By: Cameron Jones
I am what the enrollment office of the University of Arizona would call a non-traditional student. I like to hope that I am relatively normal, but alas, a little "event" a year and a half ago changed that.
And happy, thank you very much.
Listening to some of my closest friends before my wedding, you would have thought I was making the worst mistake of my life.
Apparently, I was far too young to know what I was doing, and far too na've to think that I could balance school and a husband.
They thought I would give up on my education and make babies while barefoot in the kitchen.
Planning my wedding was frustrating because everywhere I would go, whether trying on my dress or picking invitations, someone would invariably comment that I was too young to get married.
The lady hemming my dress asked if I was 16 yet. For the record, I was 20.
Common supposition is that people under 25 do not know enough about themselves to make an intelligent decision regarding a life partner. They say that you will change and grow apart and add to the high number of divorces in this country.
Scientific research used to suggest that women who married young were unlikely to finish their higher education. Women who did pursue a degree and a career were unlikely to marry at all because they postponed their personal lives to gain professional ones.
This attitude is still very prevalent, even though the reality is changing. It is no longer the 1970s, though. More than 30 years later, ideas about educated women have changed.
Women who go to college are very likely to get married eventually, according to Norval Glenn, a sociology professor at the University of Texas at Austin in an article for the Daily Bruin.
Also, according to Glenn, "People that are married actually tend to do better in school."
It is refreshing to finally have something to back up my suspicions about the benefits of married life as a student, besides my own experiences.
Does that mean that my husband forbidding me to procrastinate helped me get better grades? Probably. Being forced to be responsible in financial areas like bill paying, credit management, taxes and getting a mortgage may have leaked over into other areas of my life.
I believe that having someone by your side who is committed to going through life with you, and having to be by their side in return, can form a very stable environment for schoolwork.
You want to succeed, not only for yourself, but also for your partner who is rooting for you as well.
Another thing I can be happy about: My husband and I are actually less likely to divorce.
Steve Mintz, co-chair of the Council on Contemporary Families and a sociology professor at the University of Houston said college-educated couples stay married longer than those who are not, according to the Daily Bruin.
Mintz said, "In a world where half the marriages end in divorce, people aren't just marrying for the moment anymore. They're trying to determine how it will sustain. Whether you're likely to grow together has grown more important."

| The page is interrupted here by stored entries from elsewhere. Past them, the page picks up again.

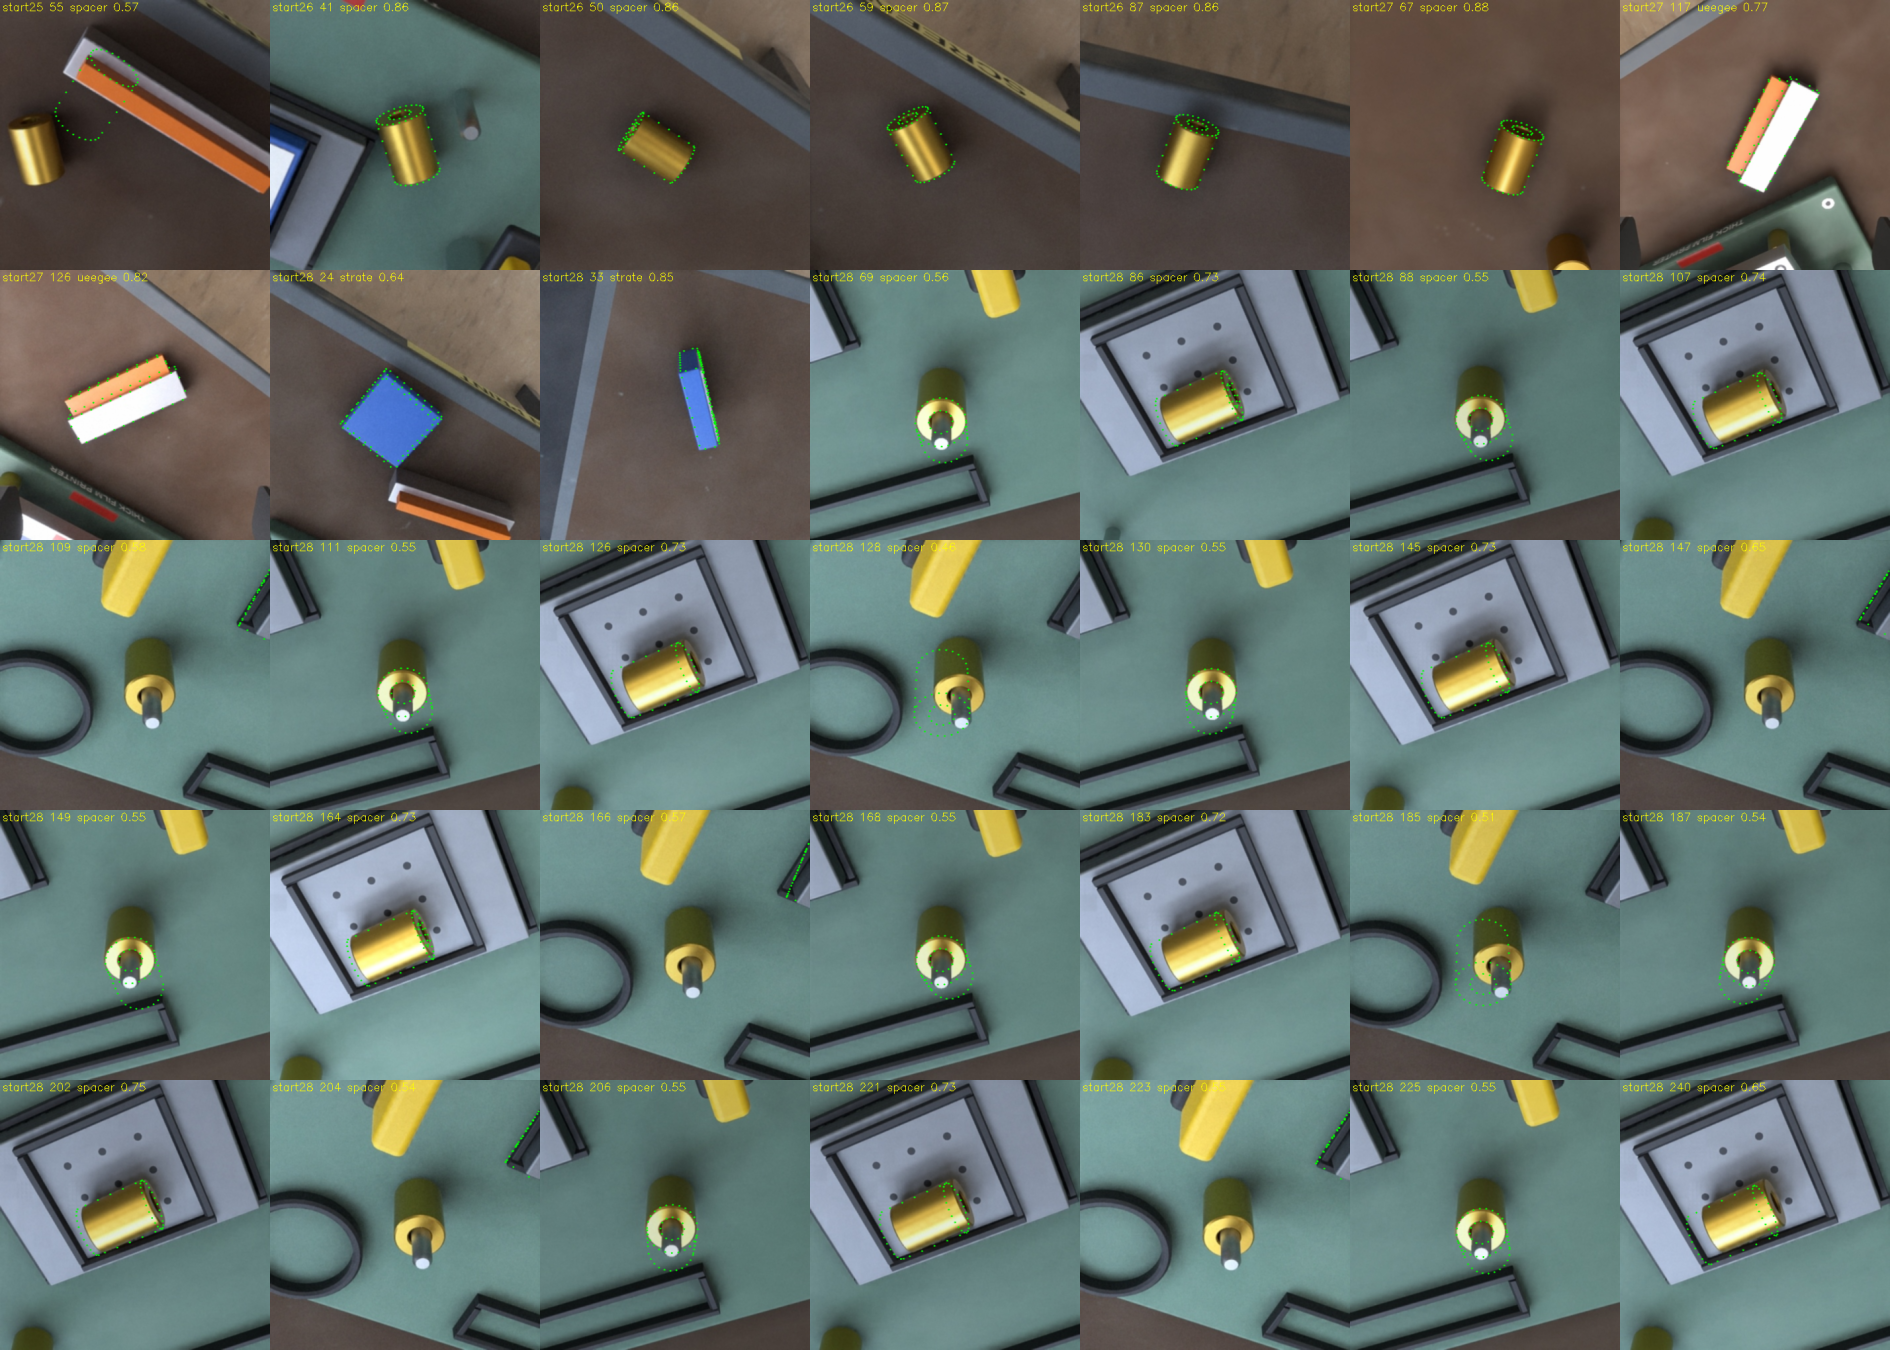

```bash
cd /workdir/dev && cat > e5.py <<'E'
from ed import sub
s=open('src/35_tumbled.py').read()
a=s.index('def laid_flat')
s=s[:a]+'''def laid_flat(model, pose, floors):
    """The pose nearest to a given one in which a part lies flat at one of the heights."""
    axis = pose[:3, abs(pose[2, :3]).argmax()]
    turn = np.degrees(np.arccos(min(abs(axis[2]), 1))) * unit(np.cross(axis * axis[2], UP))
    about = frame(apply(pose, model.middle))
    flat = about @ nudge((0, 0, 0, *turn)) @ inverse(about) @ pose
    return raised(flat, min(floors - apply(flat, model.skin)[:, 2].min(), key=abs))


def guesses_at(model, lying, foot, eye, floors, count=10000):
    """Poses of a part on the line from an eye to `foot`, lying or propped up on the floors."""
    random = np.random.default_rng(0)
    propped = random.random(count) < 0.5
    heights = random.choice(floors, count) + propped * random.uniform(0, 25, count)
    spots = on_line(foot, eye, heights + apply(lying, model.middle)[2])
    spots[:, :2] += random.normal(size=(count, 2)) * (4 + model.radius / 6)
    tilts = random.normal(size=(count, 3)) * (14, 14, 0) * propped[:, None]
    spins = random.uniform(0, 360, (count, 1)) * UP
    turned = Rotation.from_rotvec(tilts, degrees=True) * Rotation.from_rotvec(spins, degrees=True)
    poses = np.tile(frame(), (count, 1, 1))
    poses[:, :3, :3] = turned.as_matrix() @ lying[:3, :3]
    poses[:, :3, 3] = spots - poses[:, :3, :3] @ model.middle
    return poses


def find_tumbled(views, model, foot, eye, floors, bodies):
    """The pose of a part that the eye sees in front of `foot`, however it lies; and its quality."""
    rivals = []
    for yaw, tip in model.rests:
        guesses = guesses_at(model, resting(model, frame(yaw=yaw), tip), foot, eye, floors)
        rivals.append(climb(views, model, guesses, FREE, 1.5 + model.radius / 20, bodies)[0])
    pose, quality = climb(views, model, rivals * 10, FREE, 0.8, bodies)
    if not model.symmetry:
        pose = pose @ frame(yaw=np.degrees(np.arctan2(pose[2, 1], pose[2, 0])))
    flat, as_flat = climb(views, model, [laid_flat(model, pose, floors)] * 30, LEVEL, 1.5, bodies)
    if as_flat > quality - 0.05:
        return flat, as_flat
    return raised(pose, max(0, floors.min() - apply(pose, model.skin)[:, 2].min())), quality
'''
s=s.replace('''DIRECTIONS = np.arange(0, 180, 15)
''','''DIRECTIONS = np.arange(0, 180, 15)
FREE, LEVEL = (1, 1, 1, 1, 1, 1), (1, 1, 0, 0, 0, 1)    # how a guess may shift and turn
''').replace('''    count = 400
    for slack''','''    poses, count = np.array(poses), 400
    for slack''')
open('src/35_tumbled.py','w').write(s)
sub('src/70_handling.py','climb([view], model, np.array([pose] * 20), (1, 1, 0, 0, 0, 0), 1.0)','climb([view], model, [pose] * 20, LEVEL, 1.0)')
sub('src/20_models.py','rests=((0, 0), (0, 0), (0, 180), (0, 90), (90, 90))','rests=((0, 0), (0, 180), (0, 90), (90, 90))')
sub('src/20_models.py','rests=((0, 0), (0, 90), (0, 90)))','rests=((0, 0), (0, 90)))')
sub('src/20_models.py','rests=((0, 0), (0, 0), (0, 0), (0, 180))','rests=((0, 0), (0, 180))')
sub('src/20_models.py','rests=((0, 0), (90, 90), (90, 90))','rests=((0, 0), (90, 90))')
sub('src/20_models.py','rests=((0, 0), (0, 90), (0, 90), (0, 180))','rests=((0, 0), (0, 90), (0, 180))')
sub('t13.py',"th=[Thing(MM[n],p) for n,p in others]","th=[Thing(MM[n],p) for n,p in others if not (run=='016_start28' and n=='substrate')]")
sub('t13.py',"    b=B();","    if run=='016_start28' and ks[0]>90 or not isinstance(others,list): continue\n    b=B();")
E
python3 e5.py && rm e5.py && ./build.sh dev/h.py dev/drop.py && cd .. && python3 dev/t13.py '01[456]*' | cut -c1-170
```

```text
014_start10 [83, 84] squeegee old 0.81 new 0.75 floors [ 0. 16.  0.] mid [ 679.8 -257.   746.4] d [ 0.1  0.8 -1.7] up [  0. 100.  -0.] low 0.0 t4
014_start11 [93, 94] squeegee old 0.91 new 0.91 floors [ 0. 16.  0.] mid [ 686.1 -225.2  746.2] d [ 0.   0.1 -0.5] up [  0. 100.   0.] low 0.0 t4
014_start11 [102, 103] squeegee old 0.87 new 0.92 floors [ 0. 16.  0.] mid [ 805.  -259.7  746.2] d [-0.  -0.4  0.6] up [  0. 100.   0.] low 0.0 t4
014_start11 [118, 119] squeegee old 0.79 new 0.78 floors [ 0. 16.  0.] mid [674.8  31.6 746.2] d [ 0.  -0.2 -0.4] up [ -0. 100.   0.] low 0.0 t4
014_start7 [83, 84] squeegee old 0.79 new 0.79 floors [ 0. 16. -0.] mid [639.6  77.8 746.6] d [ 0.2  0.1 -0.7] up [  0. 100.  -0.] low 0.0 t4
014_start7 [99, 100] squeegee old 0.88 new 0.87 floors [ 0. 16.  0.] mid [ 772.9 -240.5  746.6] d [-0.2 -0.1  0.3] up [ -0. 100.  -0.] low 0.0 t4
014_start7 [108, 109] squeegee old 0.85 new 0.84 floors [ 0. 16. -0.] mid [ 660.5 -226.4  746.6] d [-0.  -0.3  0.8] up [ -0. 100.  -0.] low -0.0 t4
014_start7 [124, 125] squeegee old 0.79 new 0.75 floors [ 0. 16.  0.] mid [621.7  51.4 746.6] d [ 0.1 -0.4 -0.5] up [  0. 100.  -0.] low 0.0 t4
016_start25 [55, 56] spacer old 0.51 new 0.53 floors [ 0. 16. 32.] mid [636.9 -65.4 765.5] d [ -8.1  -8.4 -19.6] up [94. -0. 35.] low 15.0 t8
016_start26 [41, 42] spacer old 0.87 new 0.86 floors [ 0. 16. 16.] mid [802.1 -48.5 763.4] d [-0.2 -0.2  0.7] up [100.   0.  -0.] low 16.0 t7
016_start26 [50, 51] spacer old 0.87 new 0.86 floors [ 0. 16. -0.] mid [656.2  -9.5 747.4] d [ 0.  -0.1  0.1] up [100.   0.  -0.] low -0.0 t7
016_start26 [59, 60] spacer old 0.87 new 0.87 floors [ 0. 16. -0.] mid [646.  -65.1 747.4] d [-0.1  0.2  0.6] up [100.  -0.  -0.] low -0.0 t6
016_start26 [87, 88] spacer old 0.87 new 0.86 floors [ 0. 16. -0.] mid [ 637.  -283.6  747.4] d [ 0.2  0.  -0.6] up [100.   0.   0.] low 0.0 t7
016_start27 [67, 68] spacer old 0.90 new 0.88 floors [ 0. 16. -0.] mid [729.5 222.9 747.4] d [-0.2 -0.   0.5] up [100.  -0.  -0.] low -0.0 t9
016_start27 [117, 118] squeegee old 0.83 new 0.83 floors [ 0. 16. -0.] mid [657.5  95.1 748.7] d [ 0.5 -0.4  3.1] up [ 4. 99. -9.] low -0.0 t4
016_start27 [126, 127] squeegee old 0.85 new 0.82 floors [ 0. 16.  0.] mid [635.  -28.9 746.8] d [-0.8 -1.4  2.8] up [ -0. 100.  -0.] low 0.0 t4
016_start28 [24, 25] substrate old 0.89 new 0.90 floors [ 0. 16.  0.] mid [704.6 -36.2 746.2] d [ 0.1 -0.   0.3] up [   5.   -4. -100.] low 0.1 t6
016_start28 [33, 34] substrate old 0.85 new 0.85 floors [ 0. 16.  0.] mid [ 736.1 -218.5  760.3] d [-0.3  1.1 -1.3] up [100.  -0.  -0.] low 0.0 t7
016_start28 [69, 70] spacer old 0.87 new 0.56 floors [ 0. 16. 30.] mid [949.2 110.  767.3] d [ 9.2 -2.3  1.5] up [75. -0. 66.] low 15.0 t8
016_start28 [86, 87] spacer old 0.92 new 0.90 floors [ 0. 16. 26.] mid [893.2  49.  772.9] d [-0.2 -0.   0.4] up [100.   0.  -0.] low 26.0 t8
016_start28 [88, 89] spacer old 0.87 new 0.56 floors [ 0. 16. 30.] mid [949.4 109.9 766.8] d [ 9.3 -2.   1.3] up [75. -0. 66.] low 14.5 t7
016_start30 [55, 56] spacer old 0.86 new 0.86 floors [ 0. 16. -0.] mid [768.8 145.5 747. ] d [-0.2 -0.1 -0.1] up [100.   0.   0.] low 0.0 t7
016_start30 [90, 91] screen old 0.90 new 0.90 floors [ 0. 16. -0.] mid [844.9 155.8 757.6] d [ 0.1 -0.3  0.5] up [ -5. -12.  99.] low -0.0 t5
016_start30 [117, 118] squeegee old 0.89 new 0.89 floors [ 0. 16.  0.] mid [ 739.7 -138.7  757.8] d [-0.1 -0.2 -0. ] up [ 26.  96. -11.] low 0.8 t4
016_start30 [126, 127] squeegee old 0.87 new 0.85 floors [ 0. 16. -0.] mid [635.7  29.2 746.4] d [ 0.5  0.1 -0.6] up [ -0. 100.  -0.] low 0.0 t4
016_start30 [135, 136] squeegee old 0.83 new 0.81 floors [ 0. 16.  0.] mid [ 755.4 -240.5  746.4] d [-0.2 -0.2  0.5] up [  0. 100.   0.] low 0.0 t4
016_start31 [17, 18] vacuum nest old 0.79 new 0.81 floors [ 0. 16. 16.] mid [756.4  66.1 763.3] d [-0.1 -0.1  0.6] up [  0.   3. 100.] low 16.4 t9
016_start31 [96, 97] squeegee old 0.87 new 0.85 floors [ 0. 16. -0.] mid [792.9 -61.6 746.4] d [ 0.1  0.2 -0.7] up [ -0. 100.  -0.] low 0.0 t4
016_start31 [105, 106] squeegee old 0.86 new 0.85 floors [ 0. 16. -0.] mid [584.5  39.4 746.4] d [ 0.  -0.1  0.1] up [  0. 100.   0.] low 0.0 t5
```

It makes sense, in a backwards sort of way. My friends told me I would change and grow apart from my husband, but perhaps the point is to change and grow together.
By postponing marriage, one can establish their individuality, but they may give up the ability to mesh lives and goals with someone else.
If the point is to support each other along the journey, getting married young isn't such a bad idea.
Sure, it's not for everyone; only 15 percent of college students across the country are married.
But for some, it's the right decision at the right time. Perhaps it's time for a shift in perspective.
Getting married in college can be beneficial and does not mean that a person is going to give up an education and future goals. It just means that person is going to share them with someone.